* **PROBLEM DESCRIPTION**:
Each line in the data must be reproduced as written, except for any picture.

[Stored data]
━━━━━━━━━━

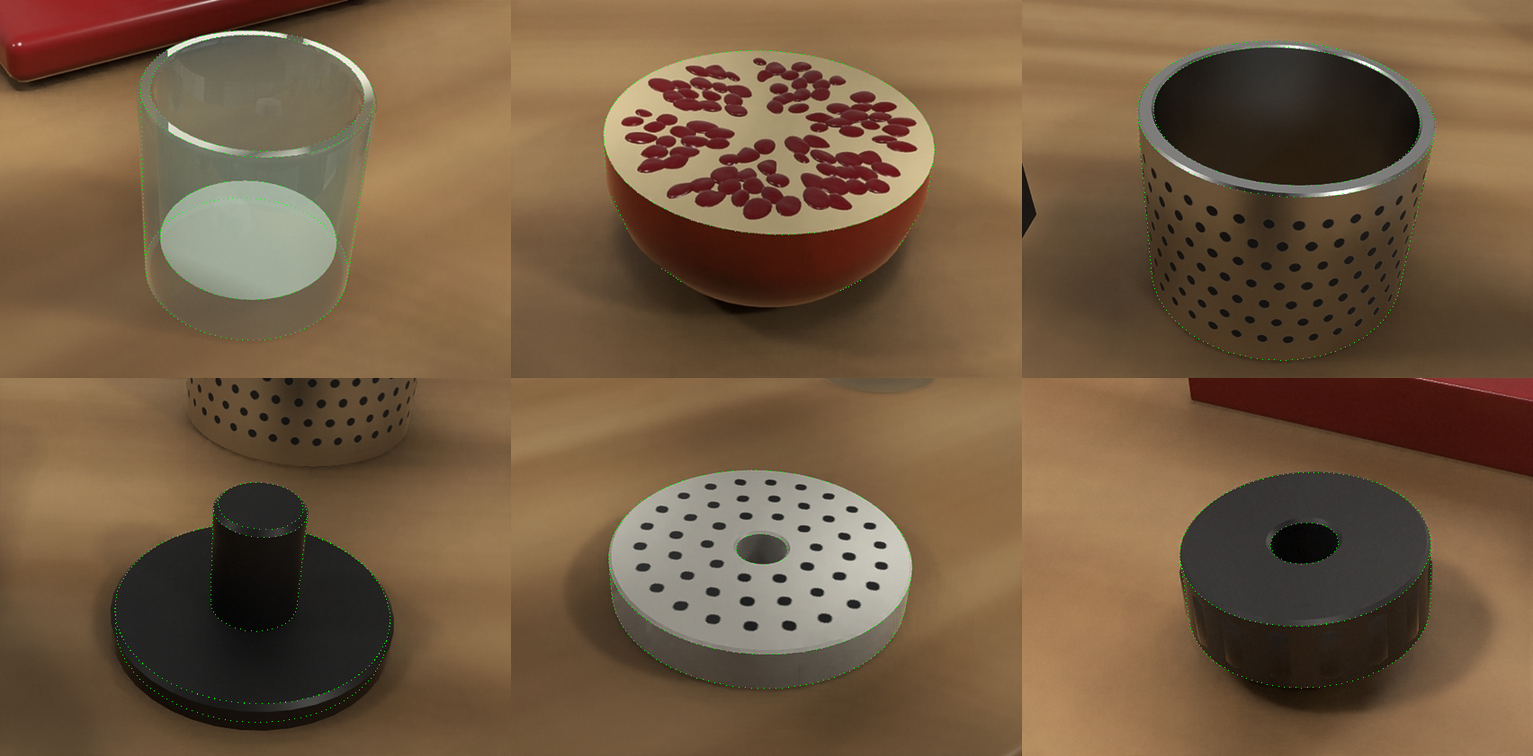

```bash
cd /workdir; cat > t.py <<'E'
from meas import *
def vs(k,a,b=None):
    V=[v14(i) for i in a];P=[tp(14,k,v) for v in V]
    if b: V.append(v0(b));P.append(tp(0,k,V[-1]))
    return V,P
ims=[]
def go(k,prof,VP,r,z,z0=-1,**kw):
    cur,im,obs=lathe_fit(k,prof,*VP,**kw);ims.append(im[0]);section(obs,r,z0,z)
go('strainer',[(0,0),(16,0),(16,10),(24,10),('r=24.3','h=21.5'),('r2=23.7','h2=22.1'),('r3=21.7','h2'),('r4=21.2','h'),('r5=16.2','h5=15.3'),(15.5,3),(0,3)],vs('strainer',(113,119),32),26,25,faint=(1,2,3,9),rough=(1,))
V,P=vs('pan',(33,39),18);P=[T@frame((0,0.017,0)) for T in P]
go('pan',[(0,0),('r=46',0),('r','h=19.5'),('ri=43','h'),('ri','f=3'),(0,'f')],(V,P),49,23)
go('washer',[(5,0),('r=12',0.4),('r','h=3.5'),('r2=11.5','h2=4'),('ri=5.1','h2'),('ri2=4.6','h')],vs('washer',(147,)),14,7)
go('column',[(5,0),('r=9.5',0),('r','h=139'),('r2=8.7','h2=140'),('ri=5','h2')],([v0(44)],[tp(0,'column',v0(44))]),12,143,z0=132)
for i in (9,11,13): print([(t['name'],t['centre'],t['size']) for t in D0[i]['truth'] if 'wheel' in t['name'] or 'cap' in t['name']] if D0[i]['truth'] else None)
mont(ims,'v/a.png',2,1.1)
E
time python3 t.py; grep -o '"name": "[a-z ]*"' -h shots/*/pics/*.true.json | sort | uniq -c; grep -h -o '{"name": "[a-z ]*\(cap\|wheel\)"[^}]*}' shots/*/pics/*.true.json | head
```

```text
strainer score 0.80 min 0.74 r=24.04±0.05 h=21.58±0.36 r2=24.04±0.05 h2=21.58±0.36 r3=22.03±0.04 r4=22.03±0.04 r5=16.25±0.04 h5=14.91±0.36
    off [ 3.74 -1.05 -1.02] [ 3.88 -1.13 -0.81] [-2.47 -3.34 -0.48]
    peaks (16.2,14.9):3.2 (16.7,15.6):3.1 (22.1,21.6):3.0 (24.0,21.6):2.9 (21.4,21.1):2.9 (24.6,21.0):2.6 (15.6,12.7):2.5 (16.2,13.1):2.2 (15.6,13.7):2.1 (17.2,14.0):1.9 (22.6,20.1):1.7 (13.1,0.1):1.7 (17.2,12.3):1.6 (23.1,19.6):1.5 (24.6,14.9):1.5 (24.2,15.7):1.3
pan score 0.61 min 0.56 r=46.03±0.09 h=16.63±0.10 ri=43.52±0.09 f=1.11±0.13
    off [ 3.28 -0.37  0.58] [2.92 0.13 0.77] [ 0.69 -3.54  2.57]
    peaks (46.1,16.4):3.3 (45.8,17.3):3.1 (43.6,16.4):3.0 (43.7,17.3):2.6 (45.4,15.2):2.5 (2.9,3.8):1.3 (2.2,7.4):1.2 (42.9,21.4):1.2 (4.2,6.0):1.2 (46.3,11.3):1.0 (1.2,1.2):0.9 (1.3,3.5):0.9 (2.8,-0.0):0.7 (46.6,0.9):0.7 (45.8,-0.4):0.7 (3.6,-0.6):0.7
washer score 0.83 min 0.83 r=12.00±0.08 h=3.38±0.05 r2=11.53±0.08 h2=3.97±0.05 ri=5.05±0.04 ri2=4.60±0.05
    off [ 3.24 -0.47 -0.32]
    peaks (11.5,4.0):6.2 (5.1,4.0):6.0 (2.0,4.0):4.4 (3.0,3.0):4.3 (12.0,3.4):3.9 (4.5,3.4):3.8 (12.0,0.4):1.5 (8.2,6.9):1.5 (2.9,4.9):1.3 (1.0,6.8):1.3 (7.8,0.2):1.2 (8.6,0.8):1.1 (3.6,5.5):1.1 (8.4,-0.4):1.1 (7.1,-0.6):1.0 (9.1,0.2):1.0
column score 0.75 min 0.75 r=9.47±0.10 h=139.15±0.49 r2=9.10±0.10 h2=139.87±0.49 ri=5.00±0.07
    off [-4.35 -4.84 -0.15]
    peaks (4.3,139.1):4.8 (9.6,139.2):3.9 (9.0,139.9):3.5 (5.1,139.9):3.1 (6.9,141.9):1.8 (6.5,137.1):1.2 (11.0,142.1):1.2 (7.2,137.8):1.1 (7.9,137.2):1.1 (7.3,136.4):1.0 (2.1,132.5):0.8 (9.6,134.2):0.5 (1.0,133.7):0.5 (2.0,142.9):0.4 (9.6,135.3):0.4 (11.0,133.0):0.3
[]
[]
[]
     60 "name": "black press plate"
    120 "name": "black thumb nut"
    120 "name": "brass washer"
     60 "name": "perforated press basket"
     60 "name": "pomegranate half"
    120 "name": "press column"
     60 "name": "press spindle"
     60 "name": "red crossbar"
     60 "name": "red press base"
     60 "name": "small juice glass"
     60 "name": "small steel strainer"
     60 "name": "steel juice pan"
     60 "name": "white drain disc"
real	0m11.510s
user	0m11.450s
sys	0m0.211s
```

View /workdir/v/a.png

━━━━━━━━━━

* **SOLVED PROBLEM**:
```bash
cd /workdir; cat > t.py <<'E'
from meas import *
def vs(k,a,b=None):
    V=[v14(i) for i in a];P=[tp(14,k,v) for v in V]
    if b: V.append(v0(b));P.append(tp(0,k,V[-1]))
    return V,P
ims=[]
def go(k,prof,VP,r,z,z0=-1,**kw):
    cur,im,obs=lathe_fit(k,prof,*VP,**kw);ims.append(im[0]);section(obs,r,z0,z)
go('strainer',[(0,0),(16,0),(16,10),(24,10),('r=24.3','h=21.5'),('r2=23.7','h2=22.1'),('r3=21.7','h2'),('r4=21.2','h'),('r5=16.2','h5=15.3'),(15.5,3),(0,3)],vs('strainer',(113,119),32),26,25,faint=(1,2,3,9),rough=(1,))
V,P=vs('pan',(33,39),18);P=[T@frame((0,0.017,0)) for T in P]
go('pan',[(0,0),('r=46',0),('r','h=19.5'),('ri=43','h'),('ri','f=3'),(0,'f')],(V,P),49,23)
go('washer',[(5,0),('r=12',0.4),('r','h=3.5'),('r2=11.5','h2=4'),('ri=5.1','h2'),('ri2=4.6','h')],vs('washer',(147,)),14,7)
go('column',[(5,0),('r=9.5',0),('r','h=139'),('r2=8.7','h2=140'),('ri=5','h2')],([v0(44)],[tp(0,'column',v0(44))]),12,143,z0=132)
for i in (9,11,13): print([(t['name'],t['centre'],t['size']) for t in D0[i]['truth'] if 'wheel' in t['name'] or 'cap' in t['name']] if D0[i]['truth'] else None)
mont(ims,'v/a.png',2,1.1)
E
time python3 t.py; grep -o '"name": "[a-z ]*"' -h shots/*/pics/*.true.json | sort | uniq -c; grep -h -o '{"name": "[a-z ]*\(cap\|wheel\)"[^}]*}' shots/*/pics/*.true.json | head
```

```text
strainer score 0.80 min 0.74 r=24.04±0.05 h=21.58±0.36 r2=24.04±0.05 h2=21.58±0.36 r3=22.03±0.04 r4=22.03±0.04 r5=16.25±0.04 h5=14.91±0.36
    off [ 3.74 -1.05 -1.02] [ 3.88 -1.13 -0.81] [-2.47 -3.34 -0.48]
    peaks (16.2,14.9):3.2 (16.7,15.6):3.1 (22.1,21.6):3.0 (24.0,21.6):2.9 (21.4,21.1):2.9 (24.6,21.0):2.6 (15.6,12.7):2.5 (16.2,13.1):2.2 (15.6,13.7):2.1 (17.2,14.0):1.9 (22.6,20.1):1.7 (13.1,0.1):1.7 (17.2,12.3):1.6 (23.1,19.6):1.5 (24.6,14.9):1.5 (24.2,15.7):1.3
pan score 0.61 min 0.56 r=46.03±0.09 h=16.63±0.10 ri=43.52±0.09 f=1.11±0.13
    off [ 3.28 -0.37  0.58] [2.92 0.13 0.77] [ 0.69 -3.54  2.57]
    peaks (46.1,16.4):3.3 (45.8,17.3):3.1 (43.6,16.4):3.0 (43.7,17.3):2.6 (45.4,15.2):2.5 (2.9,3.8):1.3 (2.2,7.4):1.2 (42.9,21.4):1.2 (4.2,6.0):1.2 (46.3,11.3):1.0 (1.2,1.2):0.9 (1.3,3.5):0.9 (2.8,-0.0):0.7 (46.6,0.9):0.7 (45.8,-0.4):0.7 (3.6,-0.6):0.7
washer score 0.83 min 0.83 r=12.00±0.08 h=3.38±0.05 r2=11.53±0.08 h2=3.97±0.05 ri=5.05±0.04 ri2=4.60±0.05
    off [ 3.24 -0.47 -0.32]
    peaks (11.5,4.0):6.2 (5.1,4.0):6.0 (2.0,4.0):4.4 (3.0,3.0):4.3 (12.0,3.4):3.9 (4.5,3.4):3.8 (12.0,0.4):1.5 (8.2,6.9):1.5 (2.9,4.9):1.3 (1.0,6.8):1.3 (7.8,0.2):1.2 (8.6,0.8):1.1 (3.6,5.5):1.1 (8.4,-0.4):1.1 (7.1,-0.6):1.0 (9.1,0.2):1.0
column score 0.75 min 0.75 r=9.47±0.10 h=139.15±0.49 r2=9.10±0.10 h2=139.87±0.49 ri=5.00±0.07
    off [-4.35 -4.84 -0.15]
    peaks (4.3,139.1):4.8 (9.6,139.2):3.9 (9.0,139.9):3.5 (5.1,139.9):3.1 (6.9,141.9):1.8 (6.5,137.1):1.2 (11.0,142.1):1.2 (7.2,137.8):1.1 (7.9,137.2):1.1 (7.3,136.4):1.0 (2.1,132.5):0.8 (9.6,134.2):0.5 (1.0,133.7):0.5 (2.0,142.9):0.4 (9.6,135.3):0.4 (11.0,133.0):0.3
[]
[]
[]
     60 "name": "black press plate"
    120 "name": "black thumb nut"
    120 "name": "brass washer"
     60 "name": "perforated press basket"
     60 "name": "pomegranate half"
    120 "name": "press column"
     60 "name": "press spindle"
     60 "name": "red crossbar"
     60 "name": "red press base"
     60 "name": "small juice glass"
     60 "name": "small steel strainer"
     60 "name": "steel juice pan"
     60 "name": "white drain disc"
real	0m11.510s
user	0m11.450s
sys	0m0.211s
```

View /workdir/v/a.png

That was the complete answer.